Share Purchase Agreement: single company, completion accounts and earnout
Share Purchase Agreement for the purchase of a company which is not part of a group of companies from a single seller and with the consideration being subject to a completion accounts adjustment and additional consideration on an earnout basis.
What are the main features of a Share Purchase Agreement?
The Share Purchase Agreement (SPA) is the principal legal document for a share purchase transaction.
The first draft SPA is usually prepared by the buyer.

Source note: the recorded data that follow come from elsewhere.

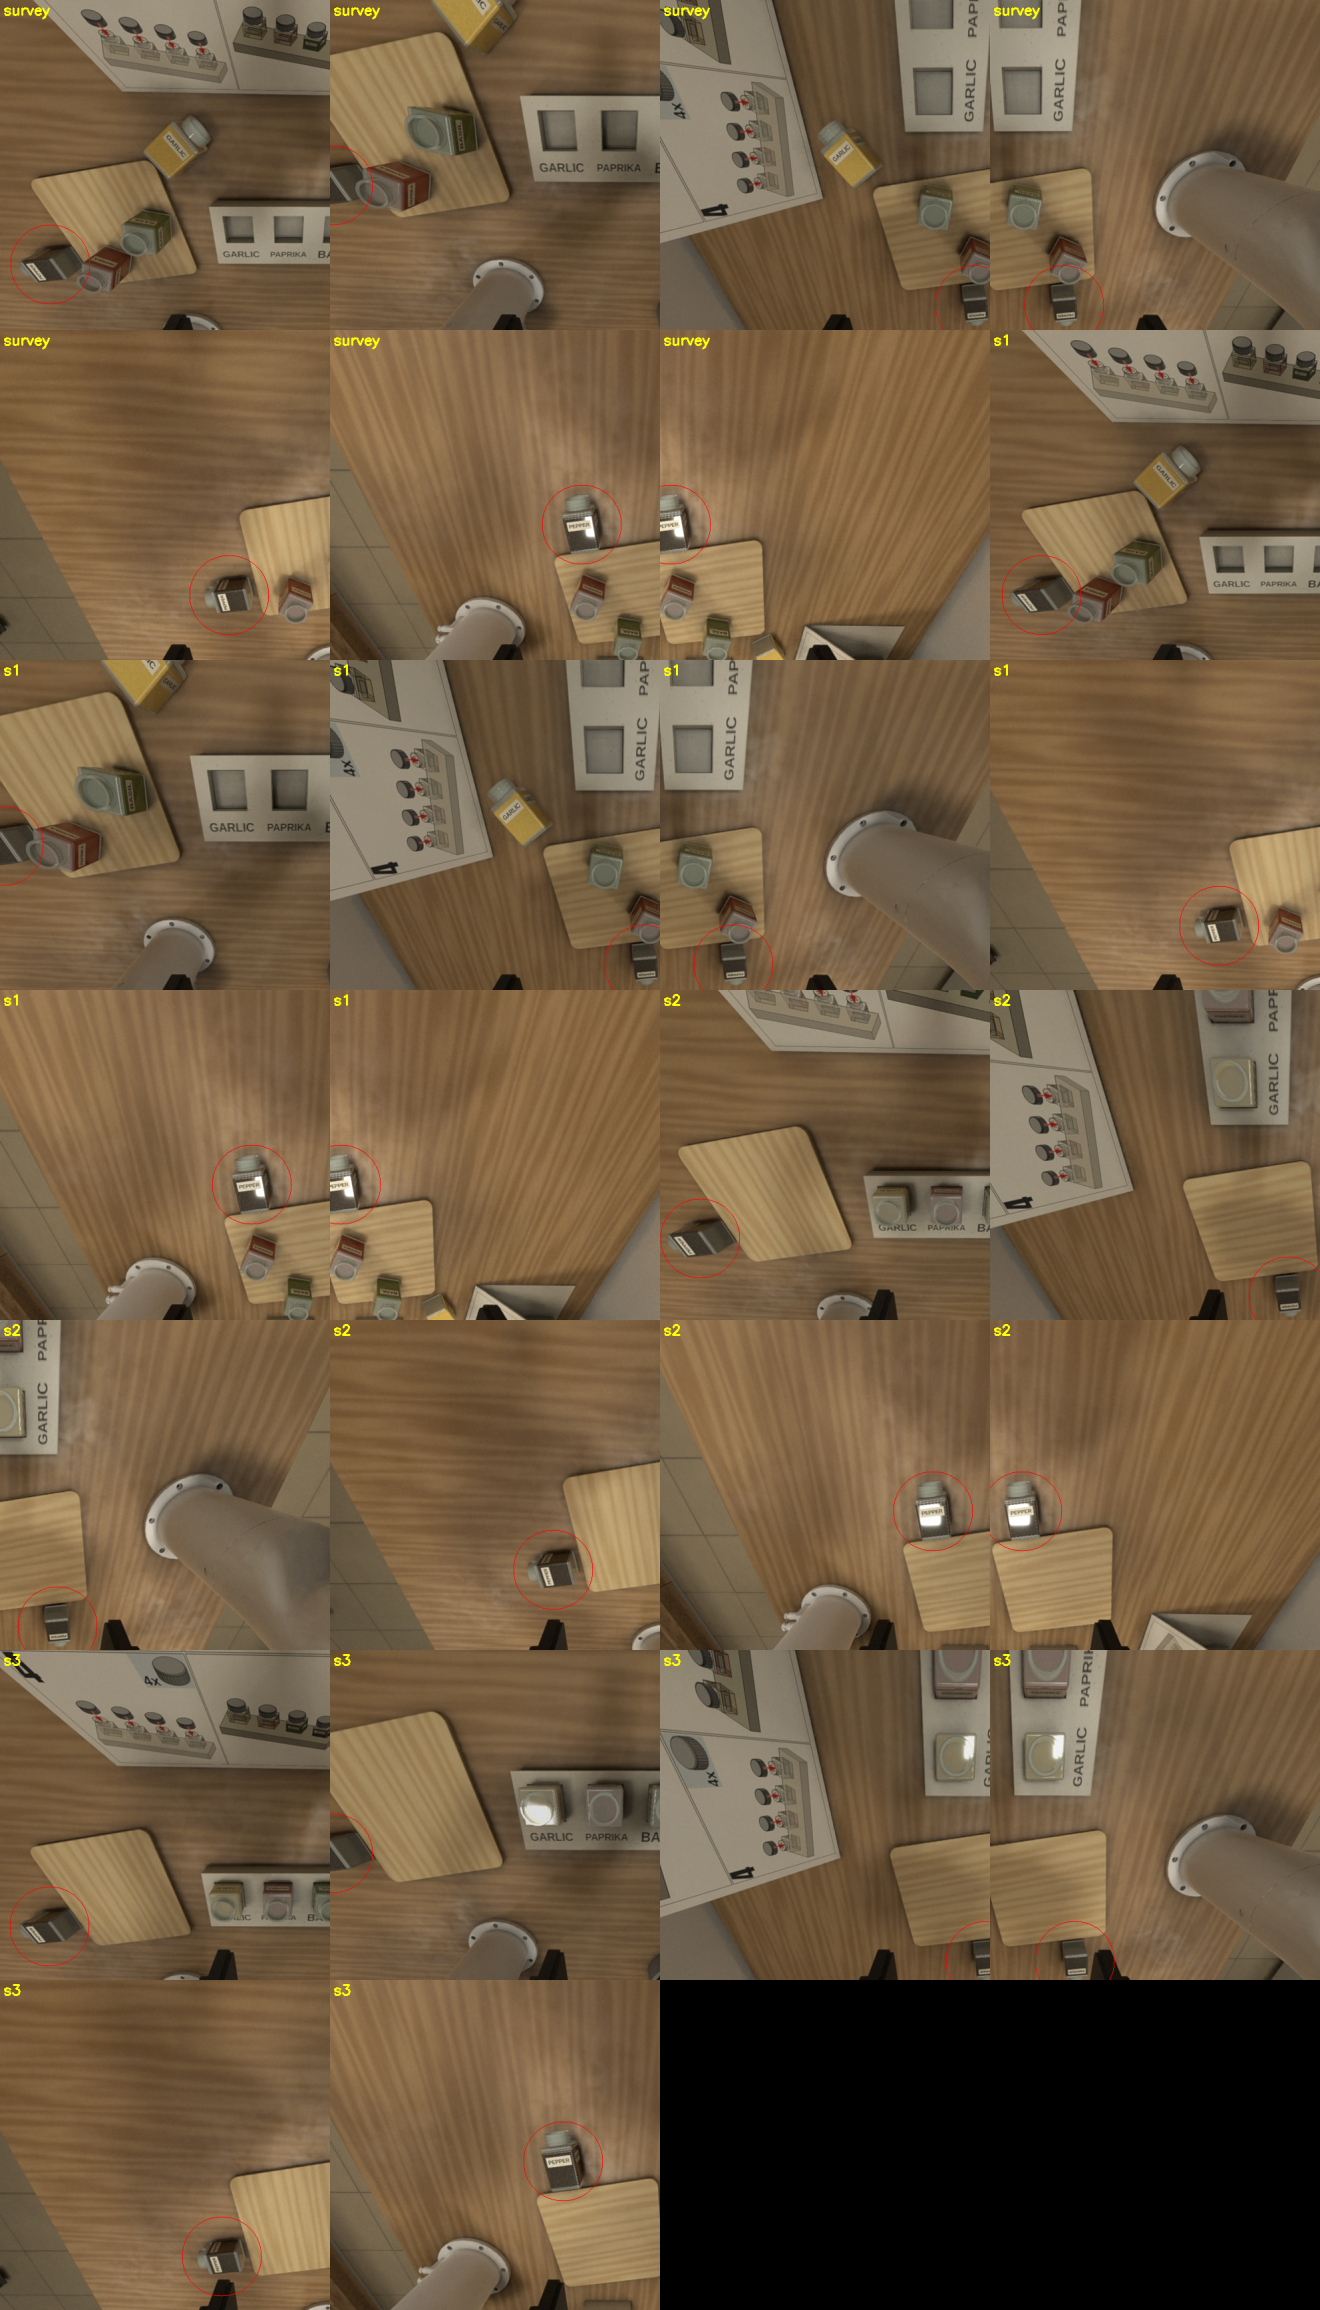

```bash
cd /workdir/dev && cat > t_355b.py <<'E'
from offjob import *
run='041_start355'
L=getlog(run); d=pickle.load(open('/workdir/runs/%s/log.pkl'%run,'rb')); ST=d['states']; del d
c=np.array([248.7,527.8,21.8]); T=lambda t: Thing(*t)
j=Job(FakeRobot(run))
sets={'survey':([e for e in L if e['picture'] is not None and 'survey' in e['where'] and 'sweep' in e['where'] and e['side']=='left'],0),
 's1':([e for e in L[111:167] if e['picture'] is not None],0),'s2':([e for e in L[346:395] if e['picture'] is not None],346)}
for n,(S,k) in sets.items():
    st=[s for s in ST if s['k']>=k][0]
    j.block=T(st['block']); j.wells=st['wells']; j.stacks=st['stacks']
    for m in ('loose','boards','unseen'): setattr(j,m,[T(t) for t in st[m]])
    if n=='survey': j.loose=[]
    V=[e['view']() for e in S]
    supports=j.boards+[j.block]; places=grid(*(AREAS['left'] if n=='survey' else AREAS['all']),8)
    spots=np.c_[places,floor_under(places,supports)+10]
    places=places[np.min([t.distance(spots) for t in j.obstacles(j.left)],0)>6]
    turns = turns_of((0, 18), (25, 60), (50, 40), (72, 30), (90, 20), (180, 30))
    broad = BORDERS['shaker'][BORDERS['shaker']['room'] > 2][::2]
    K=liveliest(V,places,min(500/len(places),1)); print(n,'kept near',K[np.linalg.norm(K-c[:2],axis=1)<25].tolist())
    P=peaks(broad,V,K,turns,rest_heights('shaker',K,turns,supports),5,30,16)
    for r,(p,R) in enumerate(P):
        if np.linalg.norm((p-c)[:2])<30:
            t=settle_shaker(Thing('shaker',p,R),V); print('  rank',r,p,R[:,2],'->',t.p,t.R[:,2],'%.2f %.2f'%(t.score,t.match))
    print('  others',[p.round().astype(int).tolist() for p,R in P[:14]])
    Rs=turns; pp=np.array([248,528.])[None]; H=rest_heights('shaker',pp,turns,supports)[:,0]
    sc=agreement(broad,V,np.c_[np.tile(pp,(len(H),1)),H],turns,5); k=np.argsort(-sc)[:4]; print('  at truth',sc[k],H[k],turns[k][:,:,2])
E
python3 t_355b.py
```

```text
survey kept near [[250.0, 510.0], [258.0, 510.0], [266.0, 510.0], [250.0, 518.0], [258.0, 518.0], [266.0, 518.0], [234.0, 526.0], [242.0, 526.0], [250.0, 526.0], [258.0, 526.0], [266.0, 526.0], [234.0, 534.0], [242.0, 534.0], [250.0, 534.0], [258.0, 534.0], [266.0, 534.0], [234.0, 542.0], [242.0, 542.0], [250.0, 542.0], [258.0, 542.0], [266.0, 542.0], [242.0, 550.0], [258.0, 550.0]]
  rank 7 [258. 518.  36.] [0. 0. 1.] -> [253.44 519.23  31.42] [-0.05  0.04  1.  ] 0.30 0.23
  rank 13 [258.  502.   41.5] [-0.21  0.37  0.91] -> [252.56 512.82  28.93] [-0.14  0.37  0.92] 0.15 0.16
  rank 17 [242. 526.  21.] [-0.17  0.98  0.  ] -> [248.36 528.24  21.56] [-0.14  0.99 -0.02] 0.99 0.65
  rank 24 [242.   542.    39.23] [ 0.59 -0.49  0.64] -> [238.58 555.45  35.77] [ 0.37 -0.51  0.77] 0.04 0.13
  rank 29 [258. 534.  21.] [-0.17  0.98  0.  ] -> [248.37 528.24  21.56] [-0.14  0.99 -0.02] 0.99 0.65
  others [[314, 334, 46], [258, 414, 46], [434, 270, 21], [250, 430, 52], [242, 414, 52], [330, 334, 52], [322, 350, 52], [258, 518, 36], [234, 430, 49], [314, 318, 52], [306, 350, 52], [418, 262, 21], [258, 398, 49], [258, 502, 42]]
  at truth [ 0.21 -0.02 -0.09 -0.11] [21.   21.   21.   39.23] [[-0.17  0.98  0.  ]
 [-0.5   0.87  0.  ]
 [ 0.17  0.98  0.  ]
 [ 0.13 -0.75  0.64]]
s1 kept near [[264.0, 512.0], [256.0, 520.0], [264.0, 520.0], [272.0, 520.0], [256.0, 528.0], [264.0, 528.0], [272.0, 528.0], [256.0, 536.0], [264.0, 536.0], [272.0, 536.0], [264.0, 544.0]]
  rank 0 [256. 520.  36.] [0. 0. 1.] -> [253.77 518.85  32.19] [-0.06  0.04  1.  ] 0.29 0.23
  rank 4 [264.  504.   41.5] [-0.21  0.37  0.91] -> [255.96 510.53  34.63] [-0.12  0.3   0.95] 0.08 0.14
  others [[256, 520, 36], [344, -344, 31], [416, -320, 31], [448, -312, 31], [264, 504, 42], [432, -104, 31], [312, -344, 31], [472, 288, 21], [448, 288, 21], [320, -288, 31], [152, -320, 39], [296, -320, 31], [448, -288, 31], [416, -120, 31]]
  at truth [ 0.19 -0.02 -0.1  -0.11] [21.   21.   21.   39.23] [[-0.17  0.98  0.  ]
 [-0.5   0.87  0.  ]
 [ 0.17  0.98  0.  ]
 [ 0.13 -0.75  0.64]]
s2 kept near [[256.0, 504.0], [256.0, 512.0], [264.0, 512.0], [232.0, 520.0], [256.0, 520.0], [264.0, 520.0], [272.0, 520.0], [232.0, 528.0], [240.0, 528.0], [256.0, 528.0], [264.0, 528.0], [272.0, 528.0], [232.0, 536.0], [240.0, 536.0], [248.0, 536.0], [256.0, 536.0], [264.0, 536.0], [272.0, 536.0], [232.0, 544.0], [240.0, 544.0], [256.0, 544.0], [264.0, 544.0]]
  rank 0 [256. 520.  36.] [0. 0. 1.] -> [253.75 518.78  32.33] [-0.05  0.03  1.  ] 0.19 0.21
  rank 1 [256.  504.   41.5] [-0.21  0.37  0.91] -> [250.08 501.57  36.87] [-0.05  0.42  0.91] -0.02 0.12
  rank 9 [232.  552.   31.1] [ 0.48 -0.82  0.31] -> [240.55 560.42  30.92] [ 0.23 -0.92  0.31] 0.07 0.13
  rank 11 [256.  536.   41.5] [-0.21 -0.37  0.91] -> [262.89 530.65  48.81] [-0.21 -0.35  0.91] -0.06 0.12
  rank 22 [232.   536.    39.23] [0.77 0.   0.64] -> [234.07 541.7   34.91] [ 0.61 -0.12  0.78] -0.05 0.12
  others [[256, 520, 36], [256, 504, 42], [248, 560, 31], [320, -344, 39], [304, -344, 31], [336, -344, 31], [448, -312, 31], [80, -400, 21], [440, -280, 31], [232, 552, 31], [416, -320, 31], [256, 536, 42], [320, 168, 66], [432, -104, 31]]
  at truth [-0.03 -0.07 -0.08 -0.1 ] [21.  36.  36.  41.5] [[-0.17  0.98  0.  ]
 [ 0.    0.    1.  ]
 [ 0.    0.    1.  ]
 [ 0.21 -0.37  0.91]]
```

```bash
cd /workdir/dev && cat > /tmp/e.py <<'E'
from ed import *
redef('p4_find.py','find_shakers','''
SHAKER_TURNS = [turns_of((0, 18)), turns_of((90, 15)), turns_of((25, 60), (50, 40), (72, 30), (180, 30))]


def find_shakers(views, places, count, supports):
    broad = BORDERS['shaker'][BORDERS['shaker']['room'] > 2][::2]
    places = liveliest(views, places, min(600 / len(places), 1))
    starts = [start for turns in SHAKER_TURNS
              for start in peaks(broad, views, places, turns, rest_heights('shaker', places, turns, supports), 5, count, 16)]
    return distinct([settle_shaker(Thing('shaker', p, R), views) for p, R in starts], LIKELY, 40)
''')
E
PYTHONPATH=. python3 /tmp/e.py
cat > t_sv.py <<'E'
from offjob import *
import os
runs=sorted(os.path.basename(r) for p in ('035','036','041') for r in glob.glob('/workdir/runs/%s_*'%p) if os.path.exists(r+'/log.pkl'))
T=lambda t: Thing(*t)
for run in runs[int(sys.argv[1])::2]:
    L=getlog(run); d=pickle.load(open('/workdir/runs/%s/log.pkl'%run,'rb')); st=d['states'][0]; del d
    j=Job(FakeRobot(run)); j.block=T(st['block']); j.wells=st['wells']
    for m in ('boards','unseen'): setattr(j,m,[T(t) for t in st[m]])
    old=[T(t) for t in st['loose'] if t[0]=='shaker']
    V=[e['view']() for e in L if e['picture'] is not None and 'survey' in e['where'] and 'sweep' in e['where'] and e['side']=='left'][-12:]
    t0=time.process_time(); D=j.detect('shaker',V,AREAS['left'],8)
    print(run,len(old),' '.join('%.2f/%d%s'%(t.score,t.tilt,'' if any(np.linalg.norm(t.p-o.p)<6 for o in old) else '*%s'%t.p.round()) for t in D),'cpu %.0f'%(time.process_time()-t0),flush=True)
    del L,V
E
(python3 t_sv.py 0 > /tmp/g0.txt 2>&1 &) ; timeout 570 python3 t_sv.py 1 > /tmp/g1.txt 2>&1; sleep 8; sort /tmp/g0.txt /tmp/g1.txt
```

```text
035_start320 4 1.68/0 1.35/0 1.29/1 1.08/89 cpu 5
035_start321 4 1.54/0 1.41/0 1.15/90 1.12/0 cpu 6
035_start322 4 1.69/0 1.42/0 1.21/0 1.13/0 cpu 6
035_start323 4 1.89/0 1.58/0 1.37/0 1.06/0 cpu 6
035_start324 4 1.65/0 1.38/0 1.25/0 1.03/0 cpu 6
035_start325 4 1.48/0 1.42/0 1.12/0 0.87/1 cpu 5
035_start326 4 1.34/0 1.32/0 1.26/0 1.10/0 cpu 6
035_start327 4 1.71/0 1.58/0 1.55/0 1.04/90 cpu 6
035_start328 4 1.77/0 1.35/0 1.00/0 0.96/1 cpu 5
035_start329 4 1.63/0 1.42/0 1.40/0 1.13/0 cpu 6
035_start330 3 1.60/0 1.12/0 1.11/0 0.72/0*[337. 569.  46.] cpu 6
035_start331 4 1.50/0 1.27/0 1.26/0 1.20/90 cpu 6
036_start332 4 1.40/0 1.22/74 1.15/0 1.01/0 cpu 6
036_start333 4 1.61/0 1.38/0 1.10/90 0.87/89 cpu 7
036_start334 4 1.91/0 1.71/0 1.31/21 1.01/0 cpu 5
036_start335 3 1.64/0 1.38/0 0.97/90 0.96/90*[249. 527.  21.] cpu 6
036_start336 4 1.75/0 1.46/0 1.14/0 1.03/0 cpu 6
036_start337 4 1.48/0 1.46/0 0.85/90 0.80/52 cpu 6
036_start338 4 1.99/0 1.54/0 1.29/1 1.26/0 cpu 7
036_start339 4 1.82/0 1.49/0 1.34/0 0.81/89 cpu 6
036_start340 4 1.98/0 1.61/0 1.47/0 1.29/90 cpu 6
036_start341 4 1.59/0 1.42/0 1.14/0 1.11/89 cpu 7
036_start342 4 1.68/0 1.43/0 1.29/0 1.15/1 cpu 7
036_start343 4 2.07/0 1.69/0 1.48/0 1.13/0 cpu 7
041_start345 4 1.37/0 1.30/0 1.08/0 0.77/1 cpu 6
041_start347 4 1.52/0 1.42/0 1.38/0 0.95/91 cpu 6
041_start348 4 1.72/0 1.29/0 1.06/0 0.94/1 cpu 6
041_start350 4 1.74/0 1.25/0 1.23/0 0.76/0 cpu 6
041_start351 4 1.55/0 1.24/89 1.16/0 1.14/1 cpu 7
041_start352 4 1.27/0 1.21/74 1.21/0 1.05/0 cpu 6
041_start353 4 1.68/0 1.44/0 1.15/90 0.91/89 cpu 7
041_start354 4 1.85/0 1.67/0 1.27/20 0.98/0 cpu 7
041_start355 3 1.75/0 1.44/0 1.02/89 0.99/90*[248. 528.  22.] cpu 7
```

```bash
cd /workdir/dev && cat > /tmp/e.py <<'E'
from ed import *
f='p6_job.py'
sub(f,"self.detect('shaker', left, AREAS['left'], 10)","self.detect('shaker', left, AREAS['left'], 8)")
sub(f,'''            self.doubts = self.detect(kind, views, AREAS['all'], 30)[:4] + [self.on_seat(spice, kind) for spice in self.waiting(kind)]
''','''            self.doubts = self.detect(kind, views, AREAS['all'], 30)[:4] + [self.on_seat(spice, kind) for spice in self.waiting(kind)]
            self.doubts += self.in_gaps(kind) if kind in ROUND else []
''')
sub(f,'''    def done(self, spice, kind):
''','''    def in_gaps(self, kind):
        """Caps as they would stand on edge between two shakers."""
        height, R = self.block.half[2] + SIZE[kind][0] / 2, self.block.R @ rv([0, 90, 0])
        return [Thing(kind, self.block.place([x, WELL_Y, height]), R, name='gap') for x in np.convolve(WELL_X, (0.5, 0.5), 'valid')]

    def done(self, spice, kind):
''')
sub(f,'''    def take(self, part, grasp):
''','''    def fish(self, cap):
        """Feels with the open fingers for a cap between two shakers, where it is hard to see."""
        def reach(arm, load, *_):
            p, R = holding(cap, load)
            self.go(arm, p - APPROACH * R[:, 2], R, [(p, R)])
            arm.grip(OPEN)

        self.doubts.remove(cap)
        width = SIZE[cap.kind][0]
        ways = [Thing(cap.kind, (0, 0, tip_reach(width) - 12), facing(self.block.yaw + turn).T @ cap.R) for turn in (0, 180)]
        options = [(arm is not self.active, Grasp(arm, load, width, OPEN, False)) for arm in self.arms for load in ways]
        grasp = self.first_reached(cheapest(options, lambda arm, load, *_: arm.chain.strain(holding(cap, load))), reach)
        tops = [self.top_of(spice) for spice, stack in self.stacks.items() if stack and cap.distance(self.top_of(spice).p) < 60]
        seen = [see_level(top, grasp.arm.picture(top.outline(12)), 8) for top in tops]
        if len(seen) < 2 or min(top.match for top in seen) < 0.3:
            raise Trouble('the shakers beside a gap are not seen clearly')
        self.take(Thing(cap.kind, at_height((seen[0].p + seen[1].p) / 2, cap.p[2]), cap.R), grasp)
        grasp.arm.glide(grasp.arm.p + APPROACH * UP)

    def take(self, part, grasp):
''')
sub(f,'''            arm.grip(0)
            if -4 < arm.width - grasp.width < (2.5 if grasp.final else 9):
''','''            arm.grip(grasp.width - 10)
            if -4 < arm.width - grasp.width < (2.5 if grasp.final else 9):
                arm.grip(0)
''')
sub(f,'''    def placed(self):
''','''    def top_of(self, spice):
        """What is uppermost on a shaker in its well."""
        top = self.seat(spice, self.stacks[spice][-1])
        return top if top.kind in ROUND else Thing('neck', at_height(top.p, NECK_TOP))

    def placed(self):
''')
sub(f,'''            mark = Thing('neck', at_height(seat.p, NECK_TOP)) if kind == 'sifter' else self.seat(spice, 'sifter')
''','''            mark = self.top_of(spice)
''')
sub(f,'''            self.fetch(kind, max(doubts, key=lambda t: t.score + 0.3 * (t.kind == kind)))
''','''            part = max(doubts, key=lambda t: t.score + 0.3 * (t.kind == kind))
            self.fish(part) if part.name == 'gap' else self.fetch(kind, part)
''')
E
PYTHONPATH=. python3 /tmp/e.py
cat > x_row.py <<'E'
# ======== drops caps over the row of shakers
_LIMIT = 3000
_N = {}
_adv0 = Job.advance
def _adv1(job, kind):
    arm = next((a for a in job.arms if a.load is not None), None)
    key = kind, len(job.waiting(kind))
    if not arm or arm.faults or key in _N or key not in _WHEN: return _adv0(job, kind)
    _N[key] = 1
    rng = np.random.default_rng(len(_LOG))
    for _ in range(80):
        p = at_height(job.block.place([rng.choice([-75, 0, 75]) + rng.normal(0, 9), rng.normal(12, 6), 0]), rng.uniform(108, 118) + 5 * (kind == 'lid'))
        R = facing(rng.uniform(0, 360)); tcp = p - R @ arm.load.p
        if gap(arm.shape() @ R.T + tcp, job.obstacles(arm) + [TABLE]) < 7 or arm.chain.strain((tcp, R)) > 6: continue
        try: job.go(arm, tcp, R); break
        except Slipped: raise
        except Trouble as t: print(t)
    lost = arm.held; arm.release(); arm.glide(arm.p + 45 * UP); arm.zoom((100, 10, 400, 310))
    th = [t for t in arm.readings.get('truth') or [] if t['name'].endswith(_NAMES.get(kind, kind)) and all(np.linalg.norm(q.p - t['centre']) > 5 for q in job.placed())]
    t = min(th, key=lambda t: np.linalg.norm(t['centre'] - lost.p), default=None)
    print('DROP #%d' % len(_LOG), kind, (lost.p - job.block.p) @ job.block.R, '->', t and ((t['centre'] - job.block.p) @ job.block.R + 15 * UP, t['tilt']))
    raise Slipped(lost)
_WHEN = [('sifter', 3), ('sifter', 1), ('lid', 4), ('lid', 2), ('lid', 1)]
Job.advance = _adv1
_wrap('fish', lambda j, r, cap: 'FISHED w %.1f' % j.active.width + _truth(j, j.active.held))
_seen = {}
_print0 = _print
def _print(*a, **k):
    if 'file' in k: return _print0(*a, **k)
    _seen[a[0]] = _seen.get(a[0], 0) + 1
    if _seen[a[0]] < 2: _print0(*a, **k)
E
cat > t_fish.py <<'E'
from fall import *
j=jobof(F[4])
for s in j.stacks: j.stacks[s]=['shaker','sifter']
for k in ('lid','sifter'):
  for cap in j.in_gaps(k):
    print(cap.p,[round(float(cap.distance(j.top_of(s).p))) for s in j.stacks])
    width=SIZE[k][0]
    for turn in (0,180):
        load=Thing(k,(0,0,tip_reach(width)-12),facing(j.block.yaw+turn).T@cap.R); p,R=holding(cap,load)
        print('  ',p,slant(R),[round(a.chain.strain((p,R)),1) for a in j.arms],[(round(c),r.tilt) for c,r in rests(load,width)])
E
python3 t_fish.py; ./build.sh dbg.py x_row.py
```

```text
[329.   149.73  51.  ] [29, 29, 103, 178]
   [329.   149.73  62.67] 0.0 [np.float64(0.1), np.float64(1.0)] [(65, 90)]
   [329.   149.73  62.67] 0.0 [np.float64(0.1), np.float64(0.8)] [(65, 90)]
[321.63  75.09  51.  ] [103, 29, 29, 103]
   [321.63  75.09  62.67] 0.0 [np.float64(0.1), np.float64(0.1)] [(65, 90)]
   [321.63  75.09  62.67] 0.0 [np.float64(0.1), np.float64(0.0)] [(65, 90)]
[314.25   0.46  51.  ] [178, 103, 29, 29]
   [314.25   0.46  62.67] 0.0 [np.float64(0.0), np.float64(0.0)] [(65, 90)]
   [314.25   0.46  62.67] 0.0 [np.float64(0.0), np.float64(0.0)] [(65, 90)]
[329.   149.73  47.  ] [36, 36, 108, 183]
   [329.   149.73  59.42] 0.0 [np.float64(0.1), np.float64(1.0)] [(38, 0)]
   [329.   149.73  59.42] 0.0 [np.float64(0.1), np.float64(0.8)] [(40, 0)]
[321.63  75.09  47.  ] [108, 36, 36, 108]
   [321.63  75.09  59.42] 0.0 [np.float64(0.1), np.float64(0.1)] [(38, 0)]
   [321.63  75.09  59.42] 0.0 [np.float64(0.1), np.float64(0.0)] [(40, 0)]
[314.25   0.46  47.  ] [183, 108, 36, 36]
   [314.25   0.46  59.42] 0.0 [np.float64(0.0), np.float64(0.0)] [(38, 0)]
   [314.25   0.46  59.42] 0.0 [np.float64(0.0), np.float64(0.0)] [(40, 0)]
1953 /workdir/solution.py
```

An exception is in the case of a competitive auction process, where the seller may provide a draft SPA for review and comment by the competing bidders for the company.
The main features of an SPA are:
- sale and purchase: the mechanics for the sale and purchase of the target company shares and closing of the transaction
- conditions: any conditions that need to be satisfied prior to closing
- consideration: the consideration to be paid by the buyer, including the form of consideration (cash, shares or a combination), upfront consideration paid on closing, deferred consideration, earnout consideration and adjustment for the net assets of the target company on the business of completion accounts
- warranties: warranties from the seller about the target company, its business, finances, assets, intellectual property, contracts, liabilities and tax history
- indemnities: any specific indemnities identified during the due diligence and disclosure process and, usually, a tax indemnity relating to pre-closing tax liabilities and compliance
- restrictive covenants: covenants prohibiting the seller from competing with the target company and soliciting the target company’s customers, suppliers and employees for a period following closing of the transaction
About this Share Purchase Agreement
This Share Purchase Agreement is for the purchase of a company which is not part of a group of companies from a single seller and with the consideration being subject to a completion accounts adjustment and with additional consideration to be paid on an earnout basis.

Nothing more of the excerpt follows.